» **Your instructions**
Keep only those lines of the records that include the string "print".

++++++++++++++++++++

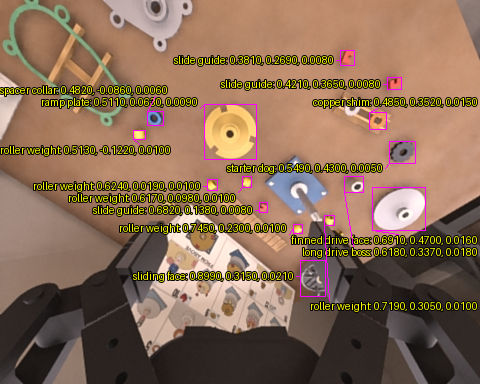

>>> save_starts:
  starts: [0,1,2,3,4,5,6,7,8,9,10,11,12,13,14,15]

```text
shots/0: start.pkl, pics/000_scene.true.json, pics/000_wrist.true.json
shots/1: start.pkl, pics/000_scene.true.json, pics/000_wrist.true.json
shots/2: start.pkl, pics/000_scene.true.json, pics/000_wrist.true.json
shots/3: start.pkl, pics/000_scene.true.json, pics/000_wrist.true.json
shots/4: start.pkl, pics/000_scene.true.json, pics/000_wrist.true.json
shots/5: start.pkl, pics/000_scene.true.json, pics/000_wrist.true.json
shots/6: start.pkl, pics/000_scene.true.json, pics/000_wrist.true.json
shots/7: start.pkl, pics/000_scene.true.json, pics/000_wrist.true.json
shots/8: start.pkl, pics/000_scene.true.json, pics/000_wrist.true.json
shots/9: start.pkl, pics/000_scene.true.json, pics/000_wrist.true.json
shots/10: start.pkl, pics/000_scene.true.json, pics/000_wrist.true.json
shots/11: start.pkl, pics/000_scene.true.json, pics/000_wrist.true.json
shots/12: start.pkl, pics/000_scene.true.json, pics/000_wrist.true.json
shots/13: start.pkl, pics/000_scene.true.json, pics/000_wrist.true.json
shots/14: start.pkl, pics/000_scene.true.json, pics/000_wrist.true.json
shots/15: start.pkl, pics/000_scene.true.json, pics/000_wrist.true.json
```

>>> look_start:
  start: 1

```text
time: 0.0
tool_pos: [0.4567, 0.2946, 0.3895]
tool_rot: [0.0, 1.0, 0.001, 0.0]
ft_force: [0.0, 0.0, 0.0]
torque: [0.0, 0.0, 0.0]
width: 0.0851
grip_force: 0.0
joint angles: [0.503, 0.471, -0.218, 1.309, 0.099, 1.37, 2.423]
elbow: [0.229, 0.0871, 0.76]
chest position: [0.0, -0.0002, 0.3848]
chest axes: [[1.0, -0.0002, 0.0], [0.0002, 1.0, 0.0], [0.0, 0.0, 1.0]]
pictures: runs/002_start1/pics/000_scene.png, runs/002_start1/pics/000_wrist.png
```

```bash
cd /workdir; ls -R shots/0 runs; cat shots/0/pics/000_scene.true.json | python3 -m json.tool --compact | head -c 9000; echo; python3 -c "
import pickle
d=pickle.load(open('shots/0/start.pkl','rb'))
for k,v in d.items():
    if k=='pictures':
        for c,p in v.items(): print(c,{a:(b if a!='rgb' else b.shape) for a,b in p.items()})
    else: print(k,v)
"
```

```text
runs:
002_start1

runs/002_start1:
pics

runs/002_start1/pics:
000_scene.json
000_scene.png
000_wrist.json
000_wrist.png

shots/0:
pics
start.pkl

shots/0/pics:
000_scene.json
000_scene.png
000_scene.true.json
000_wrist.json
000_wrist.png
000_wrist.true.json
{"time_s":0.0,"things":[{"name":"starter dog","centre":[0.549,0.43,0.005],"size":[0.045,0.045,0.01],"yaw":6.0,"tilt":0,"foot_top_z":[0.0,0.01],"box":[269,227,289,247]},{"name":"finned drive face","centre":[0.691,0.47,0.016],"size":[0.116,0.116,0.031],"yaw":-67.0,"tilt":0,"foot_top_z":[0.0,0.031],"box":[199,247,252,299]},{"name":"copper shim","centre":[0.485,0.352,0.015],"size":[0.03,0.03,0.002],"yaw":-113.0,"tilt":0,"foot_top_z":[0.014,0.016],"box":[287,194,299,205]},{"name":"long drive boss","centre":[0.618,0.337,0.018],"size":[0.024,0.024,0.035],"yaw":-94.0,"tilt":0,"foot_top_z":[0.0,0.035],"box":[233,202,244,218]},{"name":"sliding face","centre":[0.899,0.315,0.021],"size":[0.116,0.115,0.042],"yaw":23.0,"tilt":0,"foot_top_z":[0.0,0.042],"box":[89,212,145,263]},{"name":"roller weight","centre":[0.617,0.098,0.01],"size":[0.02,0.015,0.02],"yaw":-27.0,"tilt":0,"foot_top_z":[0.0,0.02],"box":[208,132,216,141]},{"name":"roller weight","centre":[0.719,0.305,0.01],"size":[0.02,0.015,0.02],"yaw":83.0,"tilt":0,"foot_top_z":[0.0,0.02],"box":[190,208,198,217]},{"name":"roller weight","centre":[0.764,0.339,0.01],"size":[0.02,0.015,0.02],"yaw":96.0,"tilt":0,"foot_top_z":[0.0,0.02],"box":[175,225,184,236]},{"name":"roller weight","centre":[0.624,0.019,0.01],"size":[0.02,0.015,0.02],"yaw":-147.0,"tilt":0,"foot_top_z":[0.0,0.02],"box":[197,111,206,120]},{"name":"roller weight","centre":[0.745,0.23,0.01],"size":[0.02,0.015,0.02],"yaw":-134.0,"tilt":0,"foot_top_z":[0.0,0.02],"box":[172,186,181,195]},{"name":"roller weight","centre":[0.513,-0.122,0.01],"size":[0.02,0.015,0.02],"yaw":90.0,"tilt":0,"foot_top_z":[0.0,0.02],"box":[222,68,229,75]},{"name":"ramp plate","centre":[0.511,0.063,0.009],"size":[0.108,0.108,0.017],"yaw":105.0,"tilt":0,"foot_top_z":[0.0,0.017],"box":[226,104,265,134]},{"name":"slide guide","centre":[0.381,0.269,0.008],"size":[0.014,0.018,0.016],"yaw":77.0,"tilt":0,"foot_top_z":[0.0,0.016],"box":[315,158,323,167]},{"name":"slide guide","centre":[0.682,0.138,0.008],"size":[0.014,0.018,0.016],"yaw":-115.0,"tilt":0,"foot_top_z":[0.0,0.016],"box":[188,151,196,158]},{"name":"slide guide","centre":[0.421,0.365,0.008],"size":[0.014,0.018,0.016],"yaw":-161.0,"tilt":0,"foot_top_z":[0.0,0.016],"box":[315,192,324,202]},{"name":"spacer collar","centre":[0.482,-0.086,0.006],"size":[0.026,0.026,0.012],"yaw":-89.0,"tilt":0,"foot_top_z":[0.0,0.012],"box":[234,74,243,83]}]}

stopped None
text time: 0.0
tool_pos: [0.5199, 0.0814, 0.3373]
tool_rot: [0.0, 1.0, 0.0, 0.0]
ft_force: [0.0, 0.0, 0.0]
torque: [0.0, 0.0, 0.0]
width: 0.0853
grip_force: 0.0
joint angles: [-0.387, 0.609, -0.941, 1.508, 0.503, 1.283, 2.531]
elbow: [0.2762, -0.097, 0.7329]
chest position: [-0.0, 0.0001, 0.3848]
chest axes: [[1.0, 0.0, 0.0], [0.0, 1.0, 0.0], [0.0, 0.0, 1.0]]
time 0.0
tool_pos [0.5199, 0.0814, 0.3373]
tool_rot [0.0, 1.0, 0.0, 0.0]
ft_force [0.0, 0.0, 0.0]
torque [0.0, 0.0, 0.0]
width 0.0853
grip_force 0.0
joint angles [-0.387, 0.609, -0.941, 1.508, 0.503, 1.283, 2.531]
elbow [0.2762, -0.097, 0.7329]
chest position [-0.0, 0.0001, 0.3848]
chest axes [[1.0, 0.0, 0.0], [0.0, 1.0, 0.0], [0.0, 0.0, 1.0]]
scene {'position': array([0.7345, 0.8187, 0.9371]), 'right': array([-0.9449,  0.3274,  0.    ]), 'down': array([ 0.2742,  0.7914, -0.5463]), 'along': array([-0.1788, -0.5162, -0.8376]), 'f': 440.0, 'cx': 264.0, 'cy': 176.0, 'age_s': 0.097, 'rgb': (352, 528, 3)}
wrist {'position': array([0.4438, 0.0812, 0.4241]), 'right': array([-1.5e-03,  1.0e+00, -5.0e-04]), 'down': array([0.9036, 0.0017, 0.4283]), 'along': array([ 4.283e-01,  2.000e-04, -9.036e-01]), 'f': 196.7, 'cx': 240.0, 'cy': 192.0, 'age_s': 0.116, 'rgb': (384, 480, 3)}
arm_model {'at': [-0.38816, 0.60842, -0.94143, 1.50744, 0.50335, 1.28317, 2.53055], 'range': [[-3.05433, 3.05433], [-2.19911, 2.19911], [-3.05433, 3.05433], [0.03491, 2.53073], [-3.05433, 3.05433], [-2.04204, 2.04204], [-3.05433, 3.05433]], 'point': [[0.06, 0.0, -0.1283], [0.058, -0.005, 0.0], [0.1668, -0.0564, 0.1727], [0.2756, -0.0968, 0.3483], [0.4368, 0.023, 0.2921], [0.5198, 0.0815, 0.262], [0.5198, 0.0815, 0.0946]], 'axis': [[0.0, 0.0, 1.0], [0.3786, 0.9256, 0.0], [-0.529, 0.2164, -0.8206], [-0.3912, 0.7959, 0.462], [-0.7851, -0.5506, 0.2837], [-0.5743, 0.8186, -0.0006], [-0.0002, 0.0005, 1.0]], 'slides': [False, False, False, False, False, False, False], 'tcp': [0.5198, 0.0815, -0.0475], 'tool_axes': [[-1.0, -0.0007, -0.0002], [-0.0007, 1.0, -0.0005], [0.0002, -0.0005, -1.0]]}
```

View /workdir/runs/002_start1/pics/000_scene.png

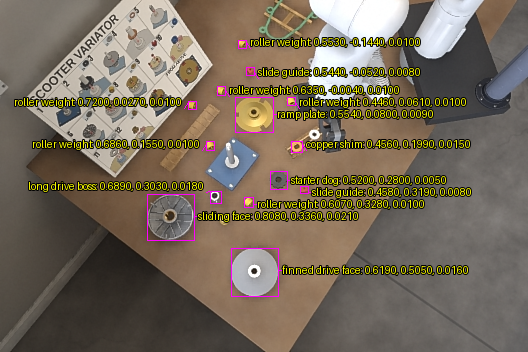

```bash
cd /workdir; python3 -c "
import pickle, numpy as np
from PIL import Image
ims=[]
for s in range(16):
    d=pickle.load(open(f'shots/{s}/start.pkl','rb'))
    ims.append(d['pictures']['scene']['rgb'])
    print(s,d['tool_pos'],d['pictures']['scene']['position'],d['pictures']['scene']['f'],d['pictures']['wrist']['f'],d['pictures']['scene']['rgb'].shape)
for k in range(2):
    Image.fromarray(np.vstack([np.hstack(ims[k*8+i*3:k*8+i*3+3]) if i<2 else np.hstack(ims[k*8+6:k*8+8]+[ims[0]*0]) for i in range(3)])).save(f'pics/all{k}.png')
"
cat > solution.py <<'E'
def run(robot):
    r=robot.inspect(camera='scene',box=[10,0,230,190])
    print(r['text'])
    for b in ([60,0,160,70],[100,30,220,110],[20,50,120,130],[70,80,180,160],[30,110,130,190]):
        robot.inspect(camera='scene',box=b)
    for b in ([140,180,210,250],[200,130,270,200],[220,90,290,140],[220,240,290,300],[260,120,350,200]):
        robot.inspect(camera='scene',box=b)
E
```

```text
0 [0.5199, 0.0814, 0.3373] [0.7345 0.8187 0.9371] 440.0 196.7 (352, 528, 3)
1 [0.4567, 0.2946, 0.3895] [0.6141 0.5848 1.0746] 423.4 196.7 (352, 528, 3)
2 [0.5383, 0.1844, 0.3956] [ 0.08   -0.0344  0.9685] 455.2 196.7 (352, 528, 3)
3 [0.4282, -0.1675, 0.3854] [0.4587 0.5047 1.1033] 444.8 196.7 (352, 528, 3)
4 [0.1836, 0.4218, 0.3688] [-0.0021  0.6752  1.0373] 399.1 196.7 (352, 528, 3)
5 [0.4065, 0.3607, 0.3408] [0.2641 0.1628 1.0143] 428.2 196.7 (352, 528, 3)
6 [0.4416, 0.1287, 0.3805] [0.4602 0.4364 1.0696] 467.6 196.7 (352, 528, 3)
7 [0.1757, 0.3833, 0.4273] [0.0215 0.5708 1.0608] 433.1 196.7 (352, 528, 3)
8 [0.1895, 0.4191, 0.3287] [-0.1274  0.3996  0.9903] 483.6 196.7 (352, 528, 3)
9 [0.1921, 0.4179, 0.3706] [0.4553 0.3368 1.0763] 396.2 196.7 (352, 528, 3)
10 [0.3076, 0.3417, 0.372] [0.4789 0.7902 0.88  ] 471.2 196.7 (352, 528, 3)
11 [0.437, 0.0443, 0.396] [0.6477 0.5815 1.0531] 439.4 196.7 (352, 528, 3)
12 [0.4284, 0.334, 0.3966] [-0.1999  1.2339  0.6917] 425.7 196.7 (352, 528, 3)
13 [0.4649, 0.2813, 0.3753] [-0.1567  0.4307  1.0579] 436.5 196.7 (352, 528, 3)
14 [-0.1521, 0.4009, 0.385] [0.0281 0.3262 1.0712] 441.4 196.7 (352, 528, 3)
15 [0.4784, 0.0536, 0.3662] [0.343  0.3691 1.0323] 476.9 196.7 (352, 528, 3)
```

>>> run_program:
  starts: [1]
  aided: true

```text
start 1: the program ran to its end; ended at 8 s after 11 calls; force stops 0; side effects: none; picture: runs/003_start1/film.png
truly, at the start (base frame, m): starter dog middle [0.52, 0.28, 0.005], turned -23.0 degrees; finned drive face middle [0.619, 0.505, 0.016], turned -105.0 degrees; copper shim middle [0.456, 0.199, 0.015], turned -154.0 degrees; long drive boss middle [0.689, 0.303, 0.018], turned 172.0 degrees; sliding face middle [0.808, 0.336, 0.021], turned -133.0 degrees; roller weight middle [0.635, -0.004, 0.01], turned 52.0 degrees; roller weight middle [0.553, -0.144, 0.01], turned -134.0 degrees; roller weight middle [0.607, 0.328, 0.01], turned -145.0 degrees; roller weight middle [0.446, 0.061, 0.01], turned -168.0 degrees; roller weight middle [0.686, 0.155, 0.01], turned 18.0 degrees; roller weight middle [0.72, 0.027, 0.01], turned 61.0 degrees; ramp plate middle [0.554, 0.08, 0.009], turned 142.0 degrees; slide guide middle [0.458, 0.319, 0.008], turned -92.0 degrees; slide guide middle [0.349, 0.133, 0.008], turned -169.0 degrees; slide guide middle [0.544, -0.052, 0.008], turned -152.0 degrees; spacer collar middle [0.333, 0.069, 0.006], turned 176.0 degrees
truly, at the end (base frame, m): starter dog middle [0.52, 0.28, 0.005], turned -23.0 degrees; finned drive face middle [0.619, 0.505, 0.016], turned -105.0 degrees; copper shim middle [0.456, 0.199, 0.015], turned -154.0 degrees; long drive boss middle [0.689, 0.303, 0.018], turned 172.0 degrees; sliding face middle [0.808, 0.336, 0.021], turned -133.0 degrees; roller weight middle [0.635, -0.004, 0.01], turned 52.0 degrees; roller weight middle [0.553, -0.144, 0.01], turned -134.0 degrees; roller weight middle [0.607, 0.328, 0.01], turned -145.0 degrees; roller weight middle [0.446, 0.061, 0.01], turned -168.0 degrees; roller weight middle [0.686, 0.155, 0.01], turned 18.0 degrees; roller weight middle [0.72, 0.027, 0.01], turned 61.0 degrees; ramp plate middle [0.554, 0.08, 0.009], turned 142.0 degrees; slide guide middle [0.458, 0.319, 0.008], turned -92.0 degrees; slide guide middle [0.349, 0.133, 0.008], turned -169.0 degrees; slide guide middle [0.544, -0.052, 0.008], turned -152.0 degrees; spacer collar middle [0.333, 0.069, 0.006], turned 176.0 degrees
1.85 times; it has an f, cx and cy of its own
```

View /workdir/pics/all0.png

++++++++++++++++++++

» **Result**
        for c,p in v.items(): print(c,{a:(b if a!='rgb' else b.shape) for a,b in p.items()})
    else: print(k,v)
    print(s,d['tool_pos'],d['pictures']['scene']['position'],d['pictures']['scene']['f'],d['pictures']['wrist']['f'],d['pictures']['scene']['rgb'].shape)
    print(r['text'])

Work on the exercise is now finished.